As members are aware, in December 2009 the European Court of Human Rights heard a case brought by three women in respect of the alleged breach of their rights under the European Convention on Human Rights in regard to abortion in Ireland. This is known as the A, B and C v.Ireland case. All of the applicants were women who unintentionally became pregnant and who travelled to the United Kingdom for abortions. The European Court of Human Rights accepted that Article 40.3.3° of the Irish Constitution, as interpreted by the Supreme Court, provides that it is lawful to terminate a pregnancy in Ireland if it is established as a matter of probability that there is a real and substantial risk to the life, as distinct from the health, of the mother which can only be avoided by a termination of the pregnancy. This has not been altered by that judgment.

The court found that in the case of Miss A and Ms B there was no violation of their rights and it dismissed their applications. It found that there had been a violation of the applicant's right to privacy and family life contrary to Article 8 of the convention in the case of the third applicant, Ms C. The court held that there was no accessible and effective procedure to enable her to establish whether she qualified for a lawful termination of pregnancy in accordance with Irish law.
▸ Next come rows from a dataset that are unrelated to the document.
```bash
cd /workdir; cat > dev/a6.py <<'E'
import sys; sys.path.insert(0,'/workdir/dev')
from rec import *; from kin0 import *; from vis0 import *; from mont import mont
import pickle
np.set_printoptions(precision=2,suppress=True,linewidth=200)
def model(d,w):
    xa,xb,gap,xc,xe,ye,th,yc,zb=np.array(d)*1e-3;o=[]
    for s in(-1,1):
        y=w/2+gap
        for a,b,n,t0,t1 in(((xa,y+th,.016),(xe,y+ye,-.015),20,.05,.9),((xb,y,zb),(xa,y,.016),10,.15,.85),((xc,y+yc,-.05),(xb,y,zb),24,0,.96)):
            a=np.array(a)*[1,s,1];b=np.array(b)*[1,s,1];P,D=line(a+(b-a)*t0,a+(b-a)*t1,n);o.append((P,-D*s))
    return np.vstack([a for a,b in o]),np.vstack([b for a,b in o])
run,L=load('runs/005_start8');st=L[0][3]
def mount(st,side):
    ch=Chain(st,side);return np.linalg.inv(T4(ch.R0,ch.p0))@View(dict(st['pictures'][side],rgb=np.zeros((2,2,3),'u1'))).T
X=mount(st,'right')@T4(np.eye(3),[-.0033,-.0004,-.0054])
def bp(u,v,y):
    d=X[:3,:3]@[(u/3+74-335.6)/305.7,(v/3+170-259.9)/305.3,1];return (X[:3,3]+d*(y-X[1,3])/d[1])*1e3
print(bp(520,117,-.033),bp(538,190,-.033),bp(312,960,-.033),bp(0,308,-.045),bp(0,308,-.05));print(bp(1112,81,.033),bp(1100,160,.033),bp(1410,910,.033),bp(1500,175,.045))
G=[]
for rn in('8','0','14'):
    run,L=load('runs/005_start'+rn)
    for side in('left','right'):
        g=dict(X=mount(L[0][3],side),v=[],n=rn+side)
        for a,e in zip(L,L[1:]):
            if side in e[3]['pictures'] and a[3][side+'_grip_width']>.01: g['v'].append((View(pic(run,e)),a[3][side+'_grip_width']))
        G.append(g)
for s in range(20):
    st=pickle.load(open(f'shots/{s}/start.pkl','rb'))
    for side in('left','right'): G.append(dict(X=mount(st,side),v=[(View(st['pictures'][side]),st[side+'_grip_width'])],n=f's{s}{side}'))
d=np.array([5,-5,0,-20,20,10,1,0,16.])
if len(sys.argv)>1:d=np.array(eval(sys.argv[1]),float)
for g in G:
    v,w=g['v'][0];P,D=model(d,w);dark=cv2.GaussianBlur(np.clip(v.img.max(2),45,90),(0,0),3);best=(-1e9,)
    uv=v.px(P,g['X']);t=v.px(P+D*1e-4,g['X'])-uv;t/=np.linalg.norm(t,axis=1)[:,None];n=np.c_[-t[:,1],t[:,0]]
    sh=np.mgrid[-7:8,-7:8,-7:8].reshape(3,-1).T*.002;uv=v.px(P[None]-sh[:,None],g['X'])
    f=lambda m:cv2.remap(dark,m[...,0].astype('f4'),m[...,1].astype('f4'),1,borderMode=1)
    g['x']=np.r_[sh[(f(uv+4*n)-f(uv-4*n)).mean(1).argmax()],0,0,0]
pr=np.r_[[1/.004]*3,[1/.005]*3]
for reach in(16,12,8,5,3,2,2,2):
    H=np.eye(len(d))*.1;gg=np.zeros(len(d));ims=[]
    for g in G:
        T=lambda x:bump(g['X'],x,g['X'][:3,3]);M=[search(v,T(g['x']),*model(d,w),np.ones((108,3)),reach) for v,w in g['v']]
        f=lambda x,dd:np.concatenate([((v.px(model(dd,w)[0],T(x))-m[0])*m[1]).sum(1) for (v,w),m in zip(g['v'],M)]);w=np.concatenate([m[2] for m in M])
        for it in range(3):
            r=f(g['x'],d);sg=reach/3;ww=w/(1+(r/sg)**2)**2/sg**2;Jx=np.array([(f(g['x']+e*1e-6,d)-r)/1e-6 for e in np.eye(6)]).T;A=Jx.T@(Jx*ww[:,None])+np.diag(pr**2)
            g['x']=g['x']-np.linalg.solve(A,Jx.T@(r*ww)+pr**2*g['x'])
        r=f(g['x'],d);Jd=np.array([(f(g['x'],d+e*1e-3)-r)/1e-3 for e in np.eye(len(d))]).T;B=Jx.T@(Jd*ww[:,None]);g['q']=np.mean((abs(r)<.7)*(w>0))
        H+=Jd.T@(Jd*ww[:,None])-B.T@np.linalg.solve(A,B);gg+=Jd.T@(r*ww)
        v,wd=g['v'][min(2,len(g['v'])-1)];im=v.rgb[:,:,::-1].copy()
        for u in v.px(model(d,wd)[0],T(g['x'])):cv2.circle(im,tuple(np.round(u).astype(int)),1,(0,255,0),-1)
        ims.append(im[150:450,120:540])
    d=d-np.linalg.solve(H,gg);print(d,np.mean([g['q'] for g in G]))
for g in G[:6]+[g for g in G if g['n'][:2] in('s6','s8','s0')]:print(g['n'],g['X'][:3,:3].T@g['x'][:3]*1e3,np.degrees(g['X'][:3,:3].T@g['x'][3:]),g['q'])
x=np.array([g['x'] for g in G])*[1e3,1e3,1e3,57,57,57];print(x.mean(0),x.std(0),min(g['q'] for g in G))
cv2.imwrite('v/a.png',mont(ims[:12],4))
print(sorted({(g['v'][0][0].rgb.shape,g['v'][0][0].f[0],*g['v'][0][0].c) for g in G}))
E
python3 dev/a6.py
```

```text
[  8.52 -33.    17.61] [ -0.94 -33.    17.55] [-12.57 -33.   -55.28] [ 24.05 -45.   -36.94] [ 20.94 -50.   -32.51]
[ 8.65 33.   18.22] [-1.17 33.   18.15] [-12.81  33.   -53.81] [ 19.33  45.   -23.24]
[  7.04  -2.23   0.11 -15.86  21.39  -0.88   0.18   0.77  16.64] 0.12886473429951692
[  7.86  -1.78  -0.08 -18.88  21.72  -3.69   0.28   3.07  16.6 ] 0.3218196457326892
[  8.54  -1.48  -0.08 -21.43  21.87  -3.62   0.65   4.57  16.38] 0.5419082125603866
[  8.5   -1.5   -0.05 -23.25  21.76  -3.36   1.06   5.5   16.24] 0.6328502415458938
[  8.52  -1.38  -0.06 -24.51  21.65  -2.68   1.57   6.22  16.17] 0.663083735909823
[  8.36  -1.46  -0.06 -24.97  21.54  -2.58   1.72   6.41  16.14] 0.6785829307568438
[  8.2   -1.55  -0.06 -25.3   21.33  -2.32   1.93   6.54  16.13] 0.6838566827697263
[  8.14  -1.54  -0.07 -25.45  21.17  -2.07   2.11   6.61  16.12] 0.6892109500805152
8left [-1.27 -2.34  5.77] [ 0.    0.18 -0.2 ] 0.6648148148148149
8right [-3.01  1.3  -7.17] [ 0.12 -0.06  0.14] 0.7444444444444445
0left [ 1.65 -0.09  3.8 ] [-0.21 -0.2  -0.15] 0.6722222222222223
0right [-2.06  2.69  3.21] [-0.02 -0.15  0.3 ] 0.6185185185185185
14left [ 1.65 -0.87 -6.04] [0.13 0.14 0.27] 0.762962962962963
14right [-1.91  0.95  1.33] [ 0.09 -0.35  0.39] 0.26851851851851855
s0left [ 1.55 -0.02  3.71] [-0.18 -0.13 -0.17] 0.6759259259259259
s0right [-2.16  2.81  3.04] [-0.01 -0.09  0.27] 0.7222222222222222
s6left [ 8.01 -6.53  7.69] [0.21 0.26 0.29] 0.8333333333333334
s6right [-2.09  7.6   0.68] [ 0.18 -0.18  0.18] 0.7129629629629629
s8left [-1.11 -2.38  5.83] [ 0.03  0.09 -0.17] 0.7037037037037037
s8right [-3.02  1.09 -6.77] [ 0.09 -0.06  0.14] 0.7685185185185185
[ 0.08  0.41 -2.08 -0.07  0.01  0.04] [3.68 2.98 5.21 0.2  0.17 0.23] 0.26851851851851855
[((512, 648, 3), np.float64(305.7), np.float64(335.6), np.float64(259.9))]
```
The court ruled that no criteria or procedures have been laid down in Irish law by which that risk is to be measured or determined, leading to uncertainty, and held that further legal clarity was required.

Following on from this judgment, the Government established an expert group in January 2012 to advise on the way this matter could be properly addressed. The group was made up of experts in the fields of obstetrics, psychiatry, general practice, law, regulation and public policy. It met nine times from January to October and submitted its report to the Minister for Health on 13 November.

I know that some of the Members of the Oireachtas present today have made statements in the Dáil or in the Seanad on the report and I hope that they have had time to peruse it carefully over the Christmas break. I will not revisit the report although I would like to say a few words about one of its chapters, which I believe will be the focus of these hearings.

Chapter 6 illuminates possible avenues for the assessment of the entitlement to lawful termination of pregnancy in Ireland and for the delivery of this medical treatment. It discusses the possible qualifications of the doctors involved in this process, the number of doctors that would be responsible and the locations where the terminations might take place. It also provides a lengthy discussion on a formal framework to review the initial clinical decision, which is one of the main requirements emanating from the judgment.

It is important that I set out the nature of the decision reached by the Government last December.

The Government decided that we will have primary legislation which will confer powers on the Minister to make regulations under a new Act. It also agreed that it will consider the matter further when the Department and the Minister have developed proposals based on policy options set out in the report. It is clear, therefore, that much work remains to be done by the Department on the policy requirements to be put into effect by a new legislative framework. This committee's deliberation will be welcome in the context of the work to be carried out. The Department will engage further with the Oireachtas when heads of a Bill have been developed.

I look forward to hearing the members' deliberations on this matter and to the assistance they will provide in the Department's policy work in this area.